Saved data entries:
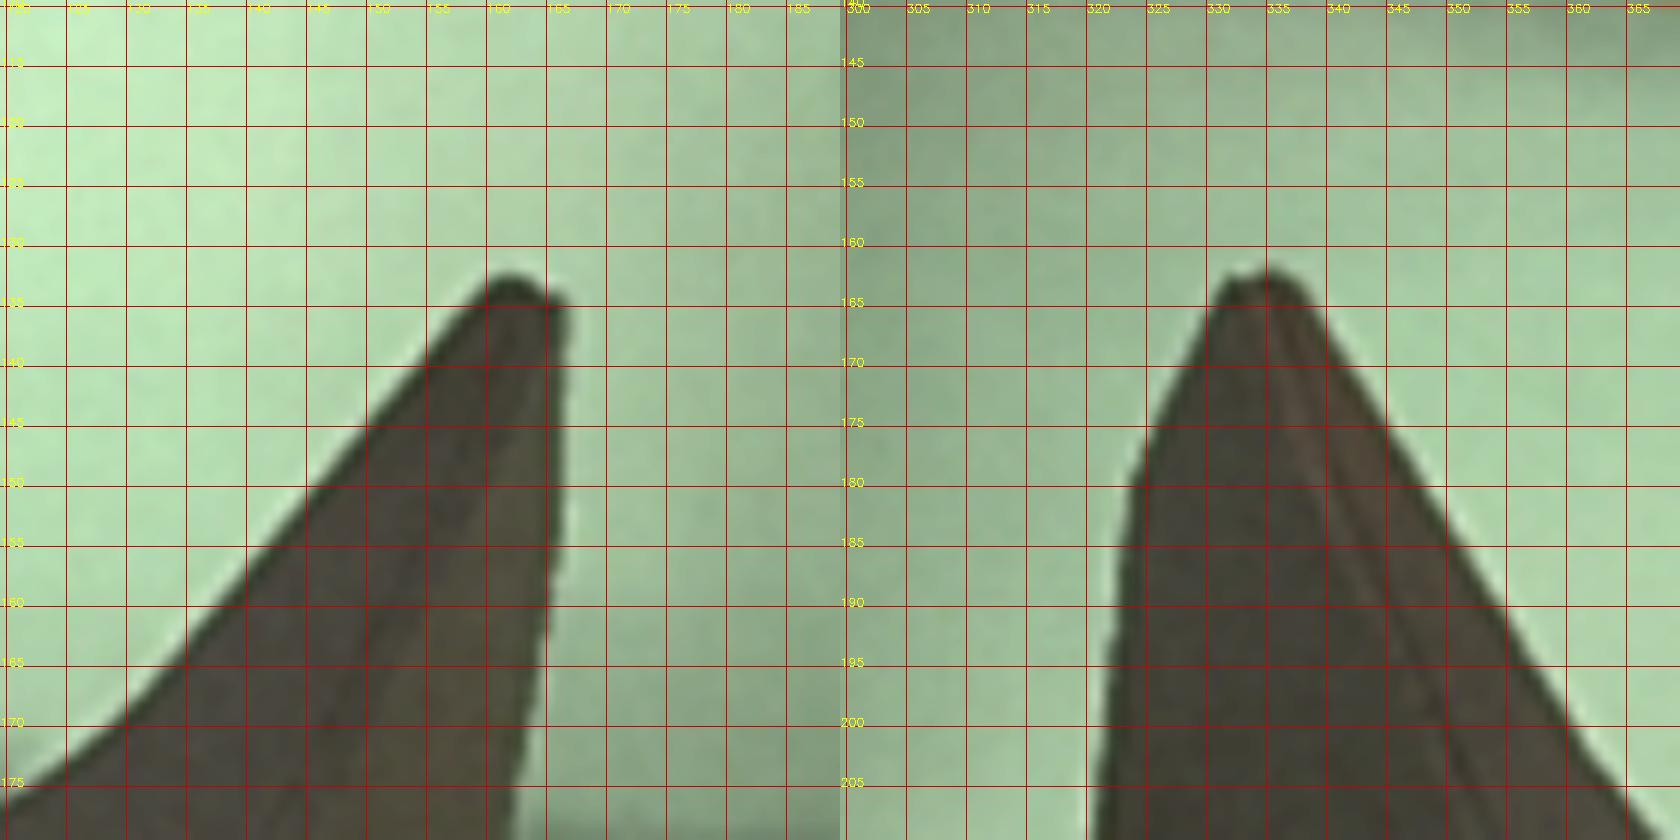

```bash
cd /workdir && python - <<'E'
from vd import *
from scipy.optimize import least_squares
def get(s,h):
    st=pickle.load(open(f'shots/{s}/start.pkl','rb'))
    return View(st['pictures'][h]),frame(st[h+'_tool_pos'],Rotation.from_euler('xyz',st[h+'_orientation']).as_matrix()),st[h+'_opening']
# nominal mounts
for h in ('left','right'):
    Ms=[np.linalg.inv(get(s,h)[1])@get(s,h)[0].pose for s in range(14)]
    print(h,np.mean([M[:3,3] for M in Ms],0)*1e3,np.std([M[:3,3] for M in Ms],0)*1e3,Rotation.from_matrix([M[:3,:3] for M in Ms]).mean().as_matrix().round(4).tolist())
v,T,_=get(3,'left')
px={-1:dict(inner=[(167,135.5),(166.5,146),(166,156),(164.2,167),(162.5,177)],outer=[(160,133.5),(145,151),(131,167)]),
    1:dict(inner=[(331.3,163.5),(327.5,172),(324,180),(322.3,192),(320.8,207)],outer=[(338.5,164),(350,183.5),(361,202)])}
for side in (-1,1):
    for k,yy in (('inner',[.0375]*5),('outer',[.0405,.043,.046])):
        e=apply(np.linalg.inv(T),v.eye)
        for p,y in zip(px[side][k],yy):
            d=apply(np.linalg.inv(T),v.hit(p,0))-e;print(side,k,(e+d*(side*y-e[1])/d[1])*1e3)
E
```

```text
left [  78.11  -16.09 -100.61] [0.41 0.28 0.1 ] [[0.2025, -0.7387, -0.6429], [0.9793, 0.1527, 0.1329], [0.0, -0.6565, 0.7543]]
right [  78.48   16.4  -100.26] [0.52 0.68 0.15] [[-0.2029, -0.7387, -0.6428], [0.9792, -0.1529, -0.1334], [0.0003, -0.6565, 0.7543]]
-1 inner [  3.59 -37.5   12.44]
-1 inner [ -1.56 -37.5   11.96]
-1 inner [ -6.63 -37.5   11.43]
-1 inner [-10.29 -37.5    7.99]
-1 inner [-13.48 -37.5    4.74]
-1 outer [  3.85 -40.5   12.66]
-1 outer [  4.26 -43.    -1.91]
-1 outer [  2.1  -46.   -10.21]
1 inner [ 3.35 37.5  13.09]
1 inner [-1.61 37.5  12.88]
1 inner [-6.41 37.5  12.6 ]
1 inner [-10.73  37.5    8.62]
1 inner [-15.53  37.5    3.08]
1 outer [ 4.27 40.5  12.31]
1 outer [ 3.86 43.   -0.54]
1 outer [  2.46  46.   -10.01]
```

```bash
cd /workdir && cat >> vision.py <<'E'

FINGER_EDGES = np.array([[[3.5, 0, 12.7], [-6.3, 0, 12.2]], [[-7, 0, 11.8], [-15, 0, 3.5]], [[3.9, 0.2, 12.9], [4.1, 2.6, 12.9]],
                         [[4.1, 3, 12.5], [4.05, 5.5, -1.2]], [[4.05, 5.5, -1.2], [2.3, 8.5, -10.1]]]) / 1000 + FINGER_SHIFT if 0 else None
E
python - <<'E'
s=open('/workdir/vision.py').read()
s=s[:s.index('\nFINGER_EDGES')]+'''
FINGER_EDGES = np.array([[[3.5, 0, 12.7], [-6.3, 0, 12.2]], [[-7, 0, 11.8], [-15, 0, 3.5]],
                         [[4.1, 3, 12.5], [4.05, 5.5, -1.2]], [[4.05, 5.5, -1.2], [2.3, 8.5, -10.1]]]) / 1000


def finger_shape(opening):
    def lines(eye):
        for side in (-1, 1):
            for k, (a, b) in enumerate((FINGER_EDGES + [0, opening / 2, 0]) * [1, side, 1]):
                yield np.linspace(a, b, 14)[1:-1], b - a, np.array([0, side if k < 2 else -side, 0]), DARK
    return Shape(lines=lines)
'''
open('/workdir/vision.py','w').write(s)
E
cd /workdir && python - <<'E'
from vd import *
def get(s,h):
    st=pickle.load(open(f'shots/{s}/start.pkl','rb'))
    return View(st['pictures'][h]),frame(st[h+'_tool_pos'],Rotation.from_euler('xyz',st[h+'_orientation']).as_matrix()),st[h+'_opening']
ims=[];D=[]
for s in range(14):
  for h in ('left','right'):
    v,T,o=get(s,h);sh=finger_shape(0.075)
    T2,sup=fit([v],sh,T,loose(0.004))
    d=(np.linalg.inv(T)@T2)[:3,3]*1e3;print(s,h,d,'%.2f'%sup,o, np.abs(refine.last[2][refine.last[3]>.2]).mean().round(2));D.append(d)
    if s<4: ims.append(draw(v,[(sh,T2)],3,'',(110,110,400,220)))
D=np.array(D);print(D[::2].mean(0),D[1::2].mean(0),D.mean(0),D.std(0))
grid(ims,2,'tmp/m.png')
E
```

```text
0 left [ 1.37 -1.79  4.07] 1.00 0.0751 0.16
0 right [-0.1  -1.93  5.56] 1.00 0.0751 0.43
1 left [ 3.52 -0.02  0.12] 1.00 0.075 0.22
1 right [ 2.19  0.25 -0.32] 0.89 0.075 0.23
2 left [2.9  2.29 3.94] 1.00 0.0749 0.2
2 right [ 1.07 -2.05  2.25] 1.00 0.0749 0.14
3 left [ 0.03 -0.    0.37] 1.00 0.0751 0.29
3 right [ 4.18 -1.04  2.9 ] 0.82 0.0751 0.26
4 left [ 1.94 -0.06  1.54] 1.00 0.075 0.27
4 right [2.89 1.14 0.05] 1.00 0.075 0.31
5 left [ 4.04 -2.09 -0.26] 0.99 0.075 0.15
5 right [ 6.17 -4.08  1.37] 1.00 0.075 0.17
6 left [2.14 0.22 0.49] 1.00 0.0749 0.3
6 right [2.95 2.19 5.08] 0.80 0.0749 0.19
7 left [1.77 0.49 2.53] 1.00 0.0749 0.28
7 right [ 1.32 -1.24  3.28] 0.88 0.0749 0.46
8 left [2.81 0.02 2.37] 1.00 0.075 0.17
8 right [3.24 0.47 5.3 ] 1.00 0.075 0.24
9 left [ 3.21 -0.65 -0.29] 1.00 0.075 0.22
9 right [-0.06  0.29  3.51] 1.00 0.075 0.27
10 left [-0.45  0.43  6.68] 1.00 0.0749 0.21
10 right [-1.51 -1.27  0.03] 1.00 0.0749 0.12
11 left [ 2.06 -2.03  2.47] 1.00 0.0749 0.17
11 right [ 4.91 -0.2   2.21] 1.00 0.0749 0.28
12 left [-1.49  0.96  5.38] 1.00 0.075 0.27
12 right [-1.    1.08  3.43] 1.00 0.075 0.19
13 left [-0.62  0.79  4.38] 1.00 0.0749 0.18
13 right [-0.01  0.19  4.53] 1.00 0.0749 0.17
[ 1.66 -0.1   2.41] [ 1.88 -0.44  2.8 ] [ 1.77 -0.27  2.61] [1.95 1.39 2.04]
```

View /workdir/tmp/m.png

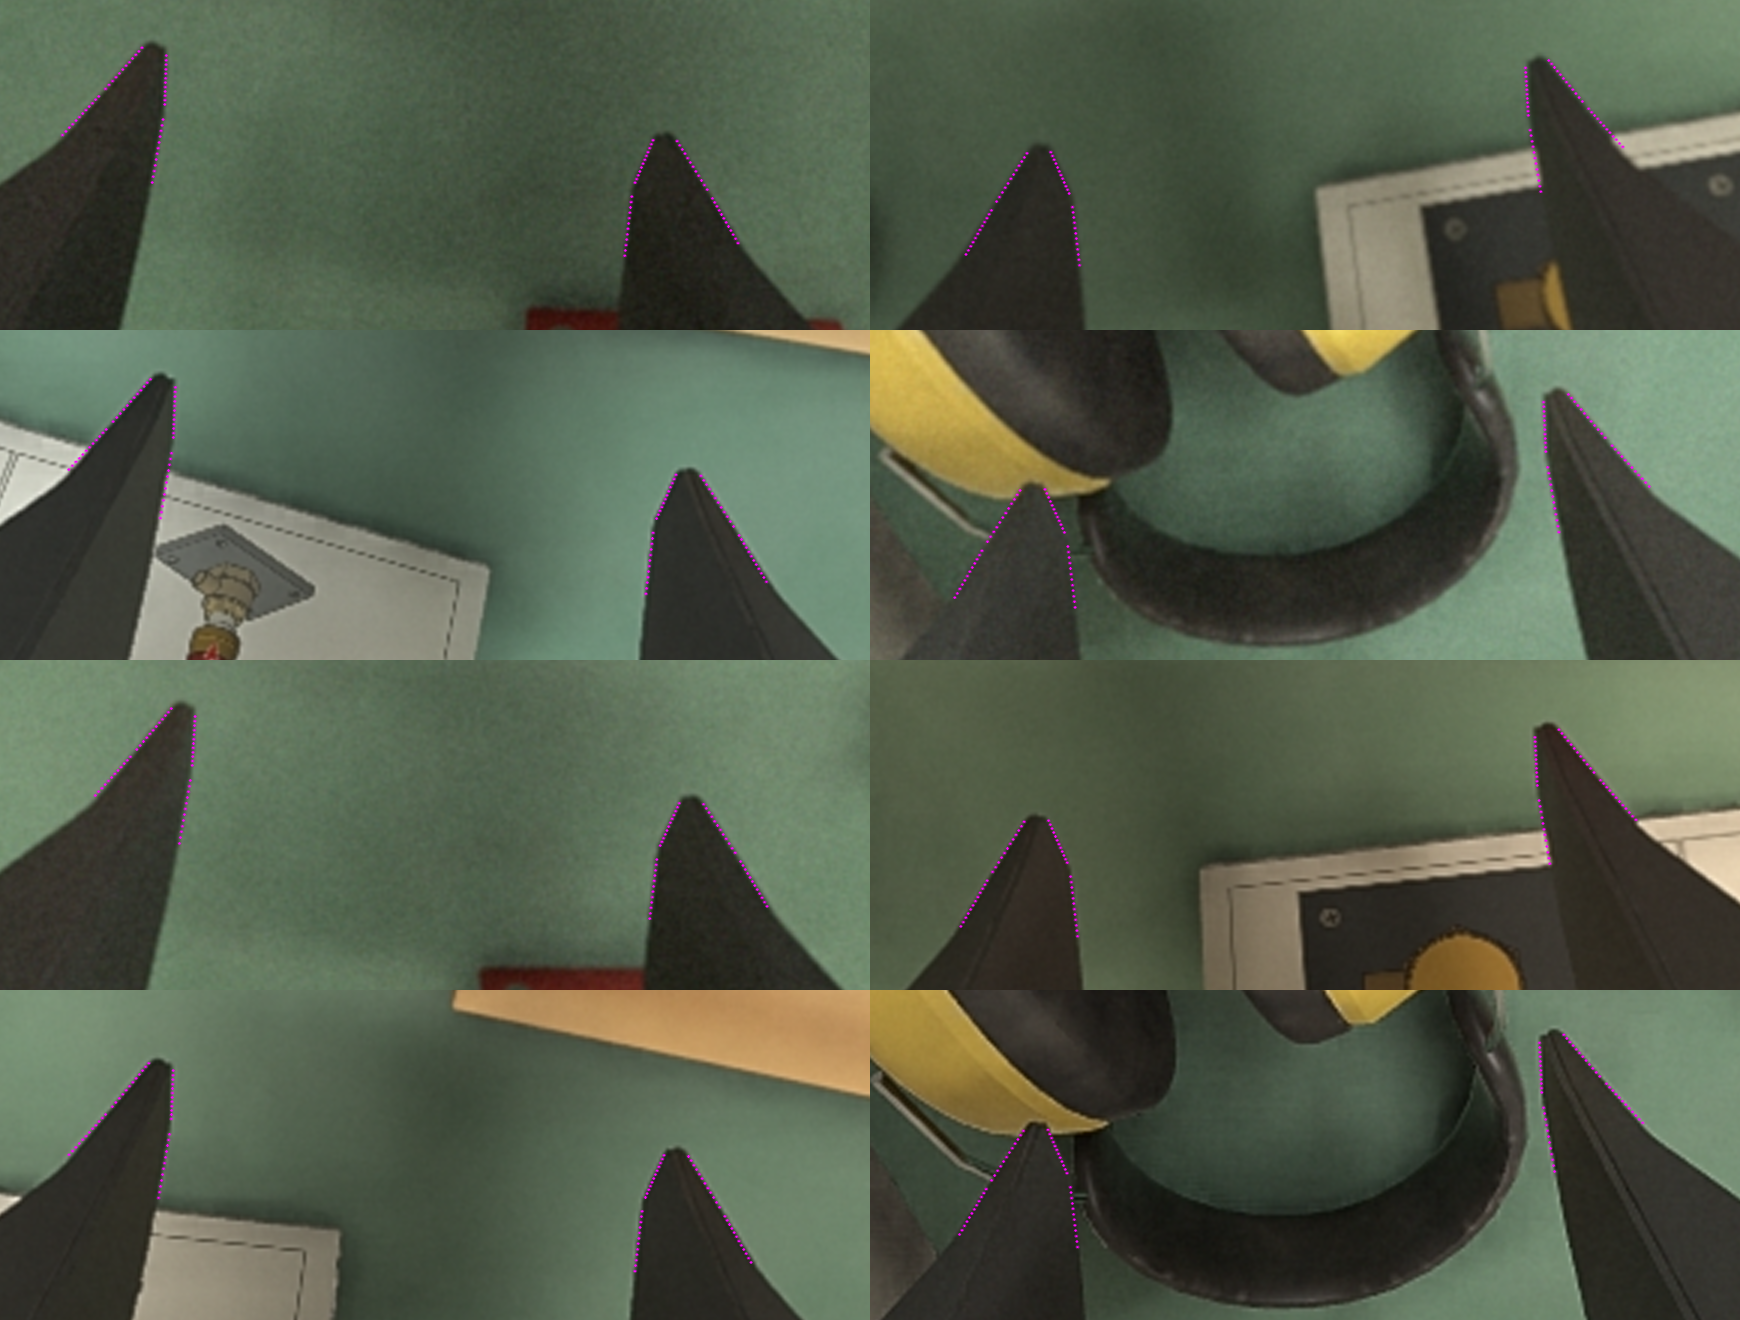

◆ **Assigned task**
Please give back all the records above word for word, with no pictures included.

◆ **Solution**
```bash
cd /workdir && python - <<'E'
from vd import *
from scipy.optimize import least_squares
def get(s,h):
    st=pickle.load(open(f'shots/{s}/start.pkl','rb'))
    return View(st['pictures'][h]),frame(st[h+'_tool_pos'],Rotation.from_euler('xyz',st[h+'_orientation']).as_matrix()),st[h+'_opening']
# nominal mounts
for h in ('left','right'):
    Ms=[np.linalg.inv(get(s,h)[1])@get(s,h)[0].pose for s in range(14)]
    print(h,np.mean([M[:3,3] for M in Ms],0)*1e3,np.std([M[:3,3] for M in Ms],0)*1e3,Rotation.from_matrix([M[:3,:3] for M in Ms]).mean().as_matrix().round(4).tolist())
v,T,_=get(3,'left')
px={-1:dict(inner=[(167,135.5),(166.5,146),(166,156),(164.2,167),(162.5,177)],outer=[(160,133.5),(145,151),(131,167)]),
    1:dict(inner=[(331.3,163.5),(327.5,172),(324,180),(322.3,192),(320.8,207)],outer=[(338.5,164),(350,183.5),(361,202)])}
for side in (-1,1):
    for k,yy in (('inner',[.0375]*5),('outer',[.0405,.043,.046])):
        e=apply(np.linalg.inv(T),v.eye)
        for p,y in zip(px[side][k],yy):
            d=apply(np.linalg.inv(T),v.hit(p,0))-e;print(side,k,(e+d*(side*y-e[1])/d[1])*1e3)
E
```

```text
left [  78.11  -16.09 -100.61] [0.41 0.28 0.1 ] [[0.2025, -0.7387, -0.6429], [0.9793, 0.1527, 0.1329], [0.0, -0.6565, 0.7543]]
right [  78.48   16.4  -100.26] [0.52 0.68 0.15] [[-0.2029, -0.7387, -0.6428], [0.9792, -0.1529, -0.1334], [0.0003, -0.6565, 0.7543]]
-1 inner [  3.59 -37.5   12.44]
-1 inner [ -1.56 -37.5   11.96]
-1 inner [ -6.63 -37.5   11.43]
-1 inner [-10.29 -37.5    7.99]
-1 inner [-13.48 -37.5    4.74]
-1 outer [  3.85 -40.5   12.66]
-1 outer [  4.26 -43.    -1.91]
-1 outer [  2.1  -46.   -10.21]
1 inner [ 3.35 37.5  13.09]
1 inner [-1.61 37.5  12.88]
1 inner [-6.41 37.5  12.6 ]
1 inner [-10.73  37.5    8.62]
1 inner [-15.53  37.5    3.08]
1 outer [ 4.27 40.5  12.31]
1 outer [ 3.86 43.   -0.54]
1 outer [  2.46  46.   -10.01]
```

```bash
cd /workdir && cat >> vision.py <<'E'

FINGER_EDGES = np.array([[[3.5, 0, 12.7], [-6.3, 0, 12.2]], [[-7, 0, 11.8], [-15, 0, 3.5]], [[3.9, 0.2, 12.9], [4.1, 2.6, 12.9]],
                         [[4.1, 3, 12.5], [4.05, 5.5, -1.2]], [[4.05, 5.5, -1.2], [2.3, 8.5, -10.1]]]) / 1000 + FINGER_SHIFT if 0 else None
E
python - <<'E'
s=open('/workdir/vision.py').read()
s=s[:s.index('\nFINGER_EDGES')]+'''
FINGER_EDGES = np.array([[[3.5, 0, 12.7], [-6.3, 0, 12.2]], [[-7, 0, 11.8], [-15, 0, 3.5]],
                         [[4.1, 3, 12.5], [4.05, 5.5, -1.2]], [[4.05, 5.5, -1.2], [2.3, 8.5, -10.1]]]) / 1000


def finger_shape(opening):
    def lines(eye):
        for side in (-1, 1):
            for k, (a, b) in enumerate((FINGER_EDGES + [0, opening / 2, 0]) * [1, side, 1]):
                yield np.linspace(a, b, 14)[1:-1], b - a, np.array([0, side if k < 2 else -side, 0]), DARK
    return Shape(lines=lines)
'''
open('/workdir/vision.py','w').write(s)
E
cd /workdir && python - <<'E'
from vd import *
def get(s,h):
    st=pickle.load(open(f'shots/{s}/start.pkl','rb'))
    return View(st['pictures'][h]),frame(st[h+'_tool_pos'],Rotation.from_euler('xyz',st[h+'_orientation']).as_matrix()),st[h+'_opening']
ims=[];D=[]
for s in range(14):
  for h in ('left','right'):
    v,T,o=get(s,h);sh=finger_shape(0.075)
    T2,sup=fit([v],sh,T,loose(0.004))
    d=(np.linalg.inv(T)@T2)[:3,3]*1e3;print(s,h,d,'%.2f'%sup,o, np.abs(refine.last[2][refine.last[3]>.2]).mean().round(2));D.append(d)
    if s<4: ims.append(draw(v,[(sh,T2)],3,'',(110,110,400,220)))
D=np.array(D);print(D[::2].mean(0),D[1::2].mean(0),D.mean(0),D.std(0))
grid(ims,2,'tmp/m.png')
E
```

```text
0 left [ 1.37 -1.79  4.07] 1.00 0.0751 0.16
0 right [-0.1  -1.93  5.56] 1.00 0.0751 0.43
1 left [ 3.52 -0.02  0.12] 1.00 0.075 0.22
1 right [ 2.19  0.25 -0.32] 0.89 0.075 0.23
2 left [2.9  2.29 3.94] 1.00 0.0749 0.2
2 right [ 1.07 -2.05  2.25] 1.00 0.0749 0.14
3 left [ 0.03 -0.    0.37] 1.00 0.0751 0.29
3 right [ 4.18 -1.04  2.9 ] 0.82 0.0751 0.26
4 left [ 1.94 -0.06  1.54] 1.00 0.075 0.27
4 right [2.89 1.14 0.05] 1.00 0.075 0.31
5 left [ 4.04 -2.09 -0.26] 0.99 0.075 0.15
5 right [ 6.17 -4.08  1.37] 1.00 0.075 0.17
6 left [2.14 0.22 0.49] 1.00 0.0749 0.3
6 right [2.95 2.19 5.08] 0.80 0.0749 0.19
7 left [1.77 0.49 2.53] 1.00 0.0749 0.28
7 right [ 1.32 -1.24  3.28] 0.88 0.0749 0.46
8 left [2.81 0.02 2.37] 1.00 0.075 0.17
8 right [3.24 0.47 5.3 ] 1.00 0.075 0.24
9 left [ 3.21 -0.65 -0.29] 1.00 0.075 0.22
9 right [-0.06  0.29  3.51] 1.00 0.075 0.27
10 left [-0.45  0.43  6.68] 1.00 0.0749 0.21
10 right [-1.51 -1.27  0.03] 1.00 0.0749 0.12
11 left [ 2.06 -2.03  2.47] 1.00 0.0749 0.17
11 right [ 4.91 -0.2   2.21] 1.00 0.0749 0.28
12 left [-1.49  0.96  5.38] 1.00 0.075 0.27
12 right [-1.    1.08  3.43] 1.00 0.075 0.19
13 left [-0.62  0.79  4.38] 1.00 0.0749 0.18
13 right [-0.01  0.19  4.53] 1.00 0.0749 0.17
[ 1.66 -0.1   2.41] [ 1.88 -0.44  2.8 ] [ 1.77 -0.27  2.61] [1.95 1.39 2.04]
```

View /workdir/tmp/m.png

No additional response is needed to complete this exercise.